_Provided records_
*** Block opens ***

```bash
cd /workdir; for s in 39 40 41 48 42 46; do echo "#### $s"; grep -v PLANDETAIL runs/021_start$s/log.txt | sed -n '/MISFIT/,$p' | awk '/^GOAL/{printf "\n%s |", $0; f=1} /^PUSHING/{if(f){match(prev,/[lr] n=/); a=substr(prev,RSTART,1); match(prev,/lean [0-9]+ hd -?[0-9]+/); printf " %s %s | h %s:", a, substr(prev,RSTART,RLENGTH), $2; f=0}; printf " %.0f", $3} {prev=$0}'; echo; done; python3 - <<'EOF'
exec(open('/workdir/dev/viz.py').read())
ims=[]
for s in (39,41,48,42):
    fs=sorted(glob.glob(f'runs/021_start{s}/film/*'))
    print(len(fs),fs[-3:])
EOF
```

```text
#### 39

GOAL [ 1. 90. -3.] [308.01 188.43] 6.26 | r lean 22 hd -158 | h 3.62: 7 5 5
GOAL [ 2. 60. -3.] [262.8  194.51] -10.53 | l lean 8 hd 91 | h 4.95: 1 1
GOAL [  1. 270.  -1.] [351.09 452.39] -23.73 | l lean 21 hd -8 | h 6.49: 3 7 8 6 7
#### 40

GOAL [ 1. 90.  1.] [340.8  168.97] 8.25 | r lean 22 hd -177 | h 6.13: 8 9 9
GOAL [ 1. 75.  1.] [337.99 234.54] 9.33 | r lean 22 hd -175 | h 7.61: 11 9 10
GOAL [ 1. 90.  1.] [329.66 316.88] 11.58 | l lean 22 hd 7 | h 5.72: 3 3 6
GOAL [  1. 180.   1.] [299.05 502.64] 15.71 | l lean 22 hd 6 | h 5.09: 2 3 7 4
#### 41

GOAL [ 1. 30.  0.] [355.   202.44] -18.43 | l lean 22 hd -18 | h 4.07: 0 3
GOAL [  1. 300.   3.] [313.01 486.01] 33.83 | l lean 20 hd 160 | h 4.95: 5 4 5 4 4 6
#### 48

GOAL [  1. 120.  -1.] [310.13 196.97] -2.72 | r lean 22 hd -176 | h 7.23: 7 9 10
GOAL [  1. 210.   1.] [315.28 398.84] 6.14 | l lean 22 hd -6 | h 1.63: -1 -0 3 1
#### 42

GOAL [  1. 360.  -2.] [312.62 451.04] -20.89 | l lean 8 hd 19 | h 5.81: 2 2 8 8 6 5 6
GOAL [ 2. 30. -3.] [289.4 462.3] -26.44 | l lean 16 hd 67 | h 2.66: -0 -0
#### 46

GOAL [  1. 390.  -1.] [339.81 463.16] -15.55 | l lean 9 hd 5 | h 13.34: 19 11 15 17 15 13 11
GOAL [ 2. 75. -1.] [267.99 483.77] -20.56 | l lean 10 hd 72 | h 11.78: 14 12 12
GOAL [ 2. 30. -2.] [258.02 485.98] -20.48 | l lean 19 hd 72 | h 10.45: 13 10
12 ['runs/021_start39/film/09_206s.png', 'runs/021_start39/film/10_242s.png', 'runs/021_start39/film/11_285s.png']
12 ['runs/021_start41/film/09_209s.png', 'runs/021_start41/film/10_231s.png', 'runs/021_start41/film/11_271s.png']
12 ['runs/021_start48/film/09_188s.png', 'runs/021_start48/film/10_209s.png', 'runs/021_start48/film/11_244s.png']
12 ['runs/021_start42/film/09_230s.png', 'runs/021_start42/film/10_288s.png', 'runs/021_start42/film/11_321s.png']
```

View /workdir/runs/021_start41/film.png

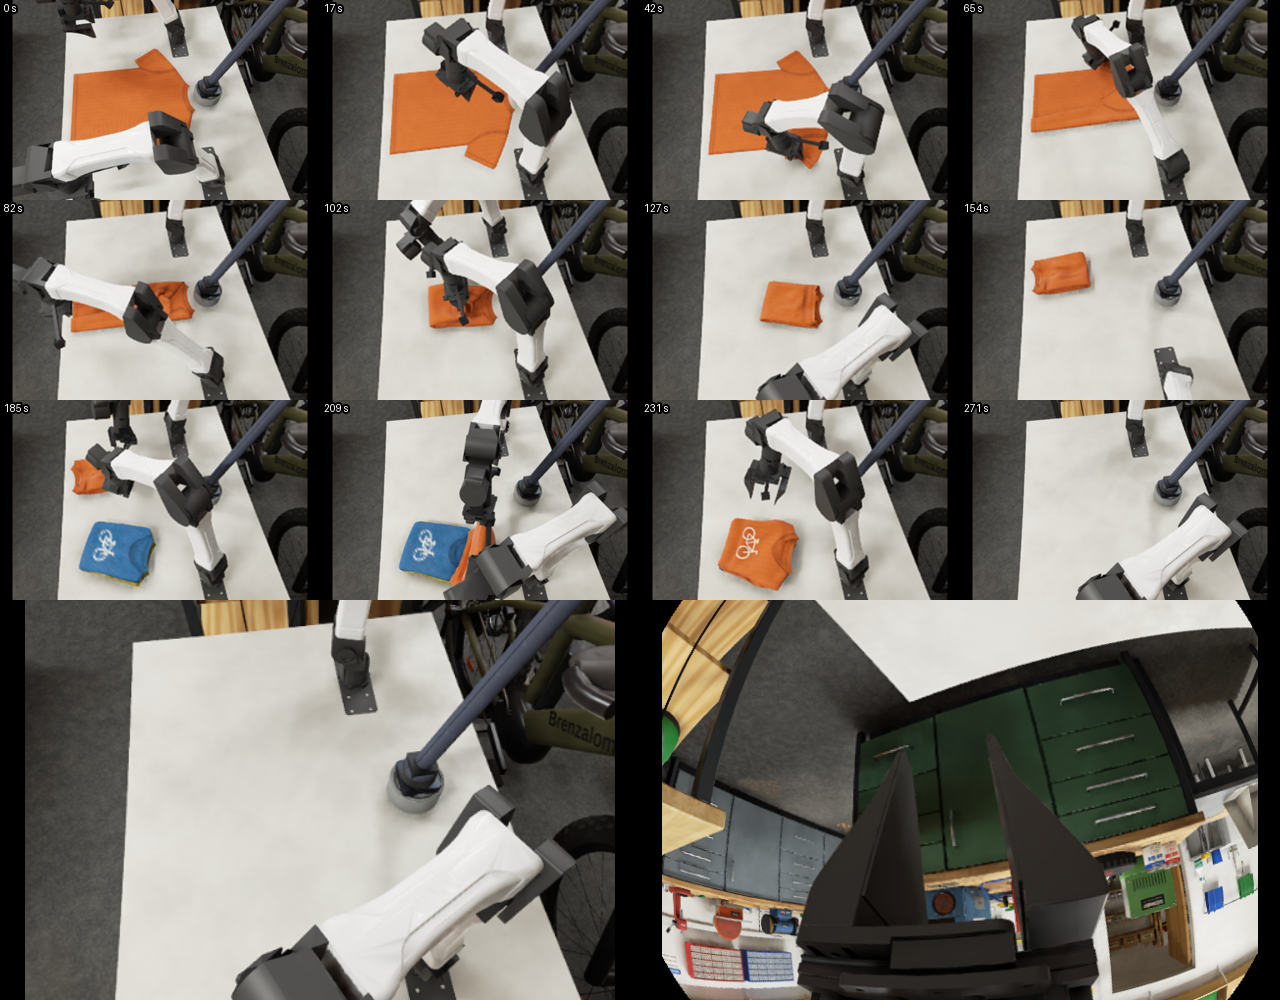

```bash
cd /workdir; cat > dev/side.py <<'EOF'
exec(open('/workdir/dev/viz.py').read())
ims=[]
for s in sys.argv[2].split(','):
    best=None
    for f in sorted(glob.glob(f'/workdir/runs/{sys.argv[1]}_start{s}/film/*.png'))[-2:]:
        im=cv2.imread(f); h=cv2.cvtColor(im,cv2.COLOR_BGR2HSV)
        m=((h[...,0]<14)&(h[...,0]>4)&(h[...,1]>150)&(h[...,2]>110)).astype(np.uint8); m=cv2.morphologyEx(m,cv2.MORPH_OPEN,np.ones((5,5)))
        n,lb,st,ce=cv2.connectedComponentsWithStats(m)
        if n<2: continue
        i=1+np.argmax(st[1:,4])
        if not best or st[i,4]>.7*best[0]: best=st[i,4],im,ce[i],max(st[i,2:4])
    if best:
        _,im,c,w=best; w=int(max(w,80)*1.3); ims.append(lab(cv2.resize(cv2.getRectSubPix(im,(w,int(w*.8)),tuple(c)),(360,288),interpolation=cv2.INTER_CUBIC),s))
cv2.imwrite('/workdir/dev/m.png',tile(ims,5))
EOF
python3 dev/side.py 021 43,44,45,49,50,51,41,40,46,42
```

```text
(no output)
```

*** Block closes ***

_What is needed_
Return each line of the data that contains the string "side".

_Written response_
cd /workdir; cat > dev/side.py <<'EOF'
python3 dev/side.py 021 43,44,45,49,50,51,41,40,46,42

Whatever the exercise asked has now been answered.